A None of us would frown on an IPO, if the sun, moon and the stars are aligned. But there’s not always that kind of frothy situation happening.
Q It seems like the M&A market is a good place to exit, especially lately. But aren’t M&A deals also dependent on cycles, much like IPOs?
A Overall, some of the best returns we’re going to get are from selling the company, no matter what the IPO market is doing. And that’s because it comes down to Big Pharma.
Q What do you mean?
A The region here is home to a number of research institutions as well as large pharmaceutical companies, such as Novartis. And when Big Pharma is looking for an interesting product to buy and perhaps complement some research of their own, they don’t have far to look. That’s why I say companies should consider not an IPO, but to whom they might sell.
Q Speaking of Big Pharma, a number of these companies [such as MedImmune, Novartis, Merck and Johnson & Johnson] operate their own corporate VC arm. And Amgen recently established a $100 million VC unit. You’re saying these companies potentially can help you exit a portfolio company, but they’re also increasingly your competition as you are sourcing deals. How does that affect your business?
A The question to ask is: Will the corporate VC arms be able to weather the bad times and good?’ It’s usually difficult for corporate venture capital units to consider their investments an opportunity for a divesture. They mostly look at their portfolio as strategic investment, and so it becomes difficult for them to spinoff the companies or sell them outright. That’s what gives us the advantage. And to answer your question, we’re on concerned about the increased in corporate VC. There are so few VC players serving the region here, we could use more.

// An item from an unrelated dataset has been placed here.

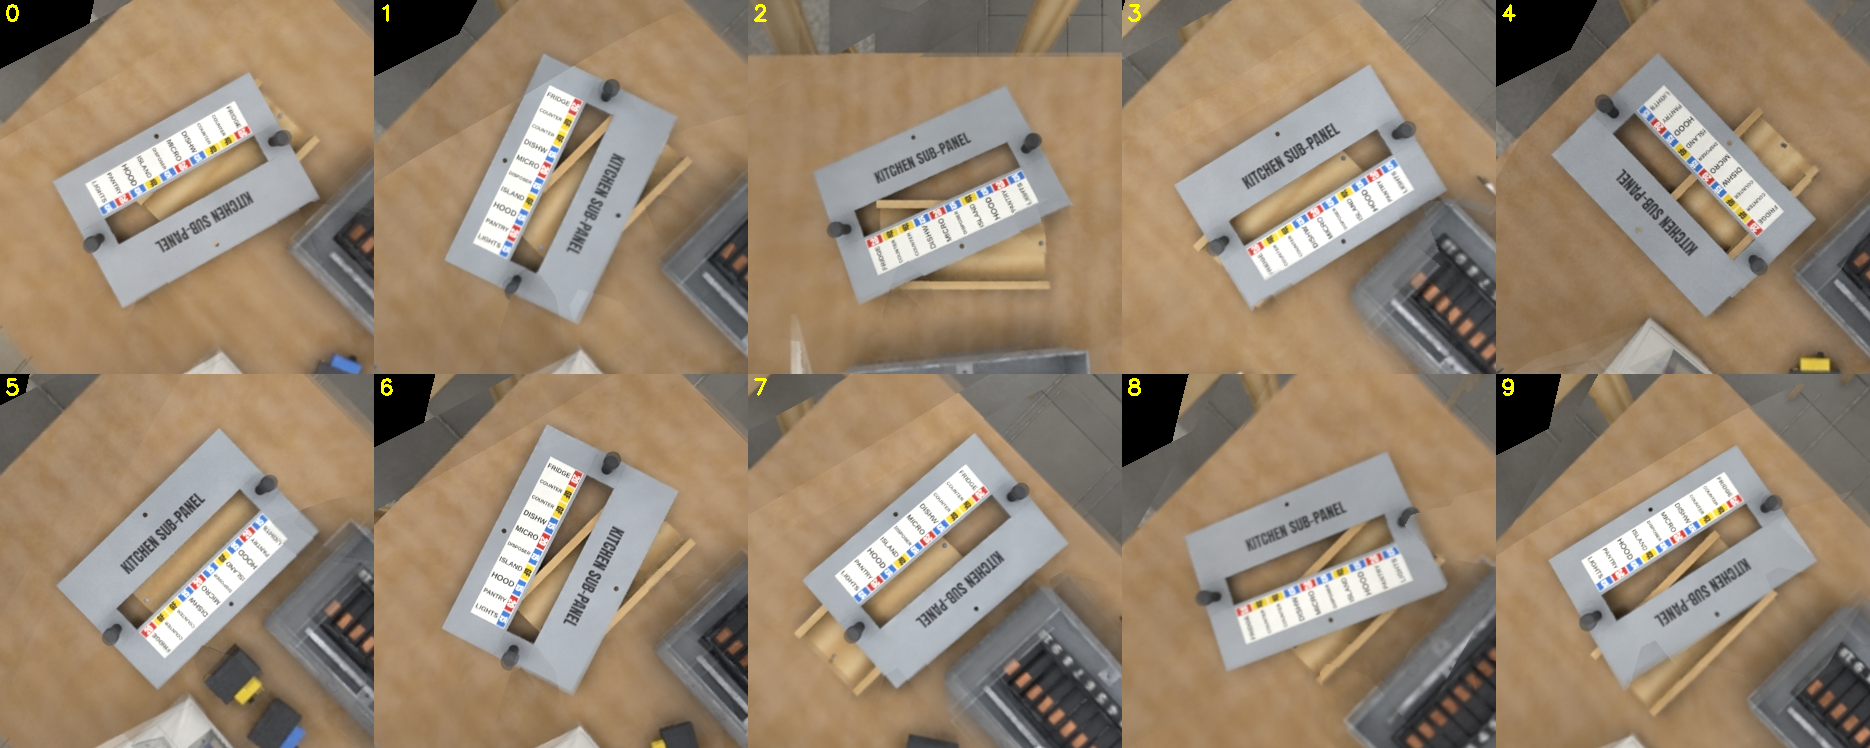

Q Anything good to say about Big Pharma?
A The proximity that many of our startups have to large pharma is a major advantage. After all, the pharmaceutical base that we have here has contributed to our growth. They help in industry development, clinical development and commercial development.
Q A common theme from you is that it’s good to be a life sciences entrepreneur in and around Pennsylvania. Is that so?
A Yes. There is a core of experienced serial entrepreneurs that are emerging. And the flow of federal funds into academic medical research is stronger than ever. Tech transfer efforts are improving and venture capital resources are growing. We’re on the verge of achieving a critical mass.
Q How does BIO 2005 play into all of this?
A Besides the fact that Brenda Gavin [managing partner of Quaker BioVentures] will take part in one of the conference’s sessions [in a mock negotiation for a Series B round of financing], this event will be a great showcase for our region’s VC community.
Q And your vacation plans?
A I’m not ready yet.
P. Sherrill Neff
Work: Previously, Neff was president and COO of Neose Technologies Inc. He led the drug company as it grew from a startup with a $30 million valuation to a publicly traded company.
Boards: Sits on boards of portfolio companies Biolex Inc., BioRexis Pharmaceuticals and Medmark Inc. Also sits on boards of Resource America Inc.; the Greater Philadelphia Venture Group; the University City Science Center; the Biotechnology Institute; and the Policy Board of WXPN at the University of Pennsylvania.